The Almost Perfect Passive Fire Stopping
Awareness around the poor state of passive fire stopping is increasing and a recent article in the NZ Herald article has further highlighted the issues facing the industry.
While designers, inspectors and installers are improving their level of knowledge, fire stopping is not just a matter of buying some fire rated foam, sealant or a collar and installing it. Fire stopping is collection of products which form a system and may include a particular wall or floor construction along with a specific range of manufacturers products which are then tested. When they are installed outside the test parameters it is not easy to predict how they will perform.
This brings us to the subject of the “almost right passive fire stopping”. At a first glance it looks like it might comply but on further investigation it may be totally ineffective. At the recent Fire NZ conference in Wellington Ron Green and Frank Wiseman from Fire Group Consulting had a selection of fire stops and a quiz to test the delegates knowledge on passive fire stopping.

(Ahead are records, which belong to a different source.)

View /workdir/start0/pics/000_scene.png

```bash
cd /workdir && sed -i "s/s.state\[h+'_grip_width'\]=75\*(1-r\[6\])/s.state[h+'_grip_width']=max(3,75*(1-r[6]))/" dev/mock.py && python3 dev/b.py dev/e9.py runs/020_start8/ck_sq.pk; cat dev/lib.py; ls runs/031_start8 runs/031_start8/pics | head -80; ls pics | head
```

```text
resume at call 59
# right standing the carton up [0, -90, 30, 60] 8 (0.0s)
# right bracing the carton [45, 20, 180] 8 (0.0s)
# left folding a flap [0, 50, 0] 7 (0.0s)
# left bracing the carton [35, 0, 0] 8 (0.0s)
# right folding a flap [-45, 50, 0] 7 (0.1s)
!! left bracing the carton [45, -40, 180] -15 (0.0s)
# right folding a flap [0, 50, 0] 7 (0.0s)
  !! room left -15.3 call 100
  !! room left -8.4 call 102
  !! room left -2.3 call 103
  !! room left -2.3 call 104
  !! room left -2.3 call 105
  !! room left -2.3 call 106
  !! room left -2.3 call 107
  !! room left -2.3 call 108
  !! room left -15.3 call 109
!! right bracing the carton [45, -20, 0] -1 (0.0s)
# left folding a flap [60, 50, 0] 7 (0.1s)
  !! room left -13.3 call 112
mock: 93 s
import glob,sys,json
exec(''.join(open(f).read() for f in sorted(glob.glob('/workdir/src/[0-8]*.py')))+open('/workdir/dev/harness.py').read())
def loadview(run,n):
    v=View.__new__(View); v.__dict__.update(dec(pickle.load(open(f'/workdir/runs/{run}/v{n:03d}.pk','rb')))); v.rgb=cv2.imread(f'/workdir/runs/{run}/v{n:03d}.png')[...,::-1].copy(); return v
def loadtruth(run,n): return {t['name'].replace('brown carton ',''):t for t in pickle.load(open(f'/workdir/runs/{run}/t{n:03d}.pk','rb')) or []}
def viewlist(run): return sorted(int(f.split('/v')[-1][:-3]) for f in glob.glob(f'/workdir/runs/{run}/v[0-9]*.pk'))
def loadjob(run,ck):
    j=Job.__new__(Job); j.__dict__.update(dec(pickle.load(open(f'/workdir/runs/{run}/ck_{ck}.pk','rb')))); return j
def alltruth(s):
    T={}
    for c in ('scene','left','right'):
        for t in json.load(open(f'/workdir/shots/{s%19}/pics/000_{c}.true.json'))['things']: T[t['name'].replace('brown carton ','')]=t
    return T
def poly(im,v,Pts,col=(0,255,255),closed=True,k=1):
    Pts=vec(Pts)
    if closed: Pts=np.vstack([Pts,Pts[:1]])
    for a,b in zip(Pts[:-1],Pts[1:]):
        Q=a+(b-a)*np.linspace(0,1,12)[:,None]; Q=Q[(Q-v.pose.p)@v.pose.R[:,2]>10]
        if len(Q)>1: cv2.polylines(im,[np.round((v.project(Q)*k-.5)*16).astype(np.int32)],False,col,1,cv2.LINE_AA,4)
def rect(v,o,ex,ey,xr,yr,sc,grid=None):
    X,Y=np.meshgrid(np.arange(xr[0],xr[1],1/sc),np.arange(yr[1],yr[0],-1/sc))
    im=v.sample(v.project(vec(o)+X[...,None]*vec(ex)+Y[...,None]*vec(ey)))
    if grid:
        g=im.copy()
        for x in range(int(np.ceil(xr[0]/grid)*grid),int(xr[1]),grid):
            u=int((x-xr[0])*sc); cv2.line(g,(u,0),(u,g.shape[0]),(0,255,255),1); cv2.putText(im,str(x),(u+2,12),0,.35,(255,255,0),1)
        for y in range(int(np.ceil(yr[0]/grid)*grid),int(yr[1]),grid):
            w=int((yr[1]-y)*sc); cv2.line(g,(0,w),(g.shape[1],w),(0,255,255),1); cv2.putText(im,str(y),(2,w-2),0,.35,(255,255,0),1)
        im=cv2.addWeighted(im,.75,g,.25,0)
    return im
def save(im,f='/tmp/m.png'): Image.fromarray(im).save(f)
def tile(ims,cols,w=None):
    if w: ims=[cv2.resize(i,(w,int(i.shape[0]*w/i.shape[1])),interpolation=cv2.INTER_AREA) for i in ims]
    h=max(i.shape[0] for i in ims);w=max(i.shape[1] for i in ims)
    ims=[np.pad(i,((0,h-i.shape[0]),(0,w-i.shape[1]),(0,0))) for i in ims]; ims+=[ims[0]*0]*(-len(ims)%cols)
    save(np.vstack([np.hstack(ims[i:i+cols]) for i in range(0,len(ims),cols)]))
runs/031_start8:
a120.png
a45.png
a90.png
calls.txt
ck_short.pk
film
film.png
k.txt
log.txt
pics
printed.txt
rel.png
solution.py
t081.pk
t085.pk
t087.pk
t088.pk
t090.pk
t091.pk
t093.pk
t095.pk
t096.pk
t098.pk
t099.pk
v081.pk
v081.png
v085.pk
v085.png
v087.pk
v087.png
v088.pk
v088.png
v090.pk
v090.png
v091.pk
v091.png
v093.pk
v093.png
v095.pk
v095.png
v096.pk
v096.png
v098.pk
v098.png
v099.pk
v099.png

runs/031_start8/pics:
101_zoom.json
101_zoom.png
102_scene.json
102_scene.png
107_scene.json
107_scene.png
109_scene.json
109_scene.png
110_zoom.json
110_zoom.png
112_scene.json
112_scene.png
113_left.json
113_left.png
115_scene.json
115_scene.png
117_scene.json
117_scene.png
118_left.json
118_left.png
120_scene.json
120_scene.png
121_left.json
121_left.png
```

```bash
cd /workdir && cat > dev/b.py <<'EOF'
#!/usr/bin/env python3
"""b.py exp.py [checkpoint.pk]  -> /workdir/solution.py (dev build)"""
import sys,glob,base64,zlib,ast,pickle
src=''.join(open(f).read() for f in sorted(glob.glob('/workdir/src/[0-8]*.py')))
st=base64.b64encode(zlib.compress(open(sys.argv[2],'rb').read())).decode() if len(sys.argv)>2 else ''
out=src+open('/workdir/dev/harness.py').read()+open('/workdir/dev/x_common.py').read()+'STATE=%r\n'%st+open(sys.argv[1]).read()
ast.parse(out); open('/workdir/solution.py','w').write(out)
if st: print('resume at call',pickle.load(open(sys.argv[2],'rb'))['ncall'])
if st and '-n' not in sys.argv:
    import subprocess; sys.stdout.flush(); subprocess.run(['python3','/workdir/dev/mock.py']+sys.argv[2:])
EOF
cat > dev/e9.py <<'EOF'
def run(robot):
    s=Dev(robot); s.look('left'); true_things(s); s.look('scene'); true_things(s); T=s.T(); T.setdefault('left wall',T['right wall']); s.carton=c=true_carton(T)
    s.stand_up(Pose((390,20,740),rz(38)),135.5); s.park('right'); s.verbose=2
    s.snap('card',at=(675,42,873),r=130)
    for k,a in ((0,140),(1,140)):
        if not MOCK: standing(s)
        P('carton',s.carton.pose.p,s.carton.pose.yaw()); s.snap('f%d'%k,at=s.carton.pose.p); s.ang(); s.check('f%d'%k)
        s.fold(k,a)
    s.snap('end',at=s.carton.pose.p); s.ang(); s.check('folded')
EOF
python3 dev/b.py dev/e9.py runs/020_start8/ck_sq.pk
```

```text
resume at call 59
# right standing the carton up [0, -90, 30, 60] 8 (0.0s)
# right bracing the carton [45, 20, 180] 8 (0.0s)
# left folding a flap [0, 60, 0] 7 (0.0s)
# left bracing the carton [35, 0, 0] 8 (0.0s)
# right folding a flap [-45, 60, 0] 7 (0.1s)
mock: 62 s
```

Here are the samples. Note that they do not have labels in accordance with AS 4702.1 nor a register of products used so unless you are an expert in identifying the large range of passive fire products on the market you can only guess whether they comply. There is no substitute for knowing all the products used in a passive firestop system and then checking the installation against the manufacturers installation literature and test data.
Assuming you had all the necessary data, I have listed what you would need to consider before you could say it was a compliant passive firestop
Fire Collar on PVC Pipe
It is installed on a single layer of plasterboard so may not have been tested for this situation.
Two fixings seem to be into the timber substrate behind the gib, however the third is through the plasterboard. If the manufacturer allows this, have the correct fastener been used.
Fire Collar on PVC Pipe
The penetration is going through one layer of 19mm plasterboard which is the most common scenario that fire collars have been tested for.
A sealant has been used between the intumescent component within the collar and the pipe. This will delay the heat getting to the intumescent component in the collar and delay its activation. It is unlikely to have been tested like this.
Fire Collar on PVC Pipe
It is on a single layer of plasterboard with fixings directly into the plasterboard so the suppliers datasheet would need to be checked for correct fixing detail and whether it has been tested on a single layer of plasterboard.
Metal Pipe Through Gib
Two layers of plasterboard is a good start.
Is intumescent sealant suitable for this type of scenario, has it been applied to the full depth of the two layers of plasterboard.
Does the distance between the pipe and plasterboard comply with the maximum and minimum annular gap allowed by the test certificate.
Cables in Conduit Through Gib
Two layers of plasterboard have been used which is a good start.
Has the intumescent sealant been applied to the full depth of the plasterboard. The only way to check this onsite is to check a sample of penetrations by removing some of the sealant.
Does the distance between each conduit and between the conduit and plasterboard comply with the manufacturers data.
Has the setup been tested with no intumescent material inside the conduit.
Multiple Cables Through Gib
Two layers of plasterboard have been used which is a good start.
Has the sealant been applied to the full depth of the plasterboard.
What is the annular gap between the outside of the cables and the plasterboard. Does it comply with the manufacturers datasheets.
Do the cables need to be coated beyond the wall to avoid heat transfer along the copper cable conductors.
What is the maximum diameter of the bunch of cables that have been tested.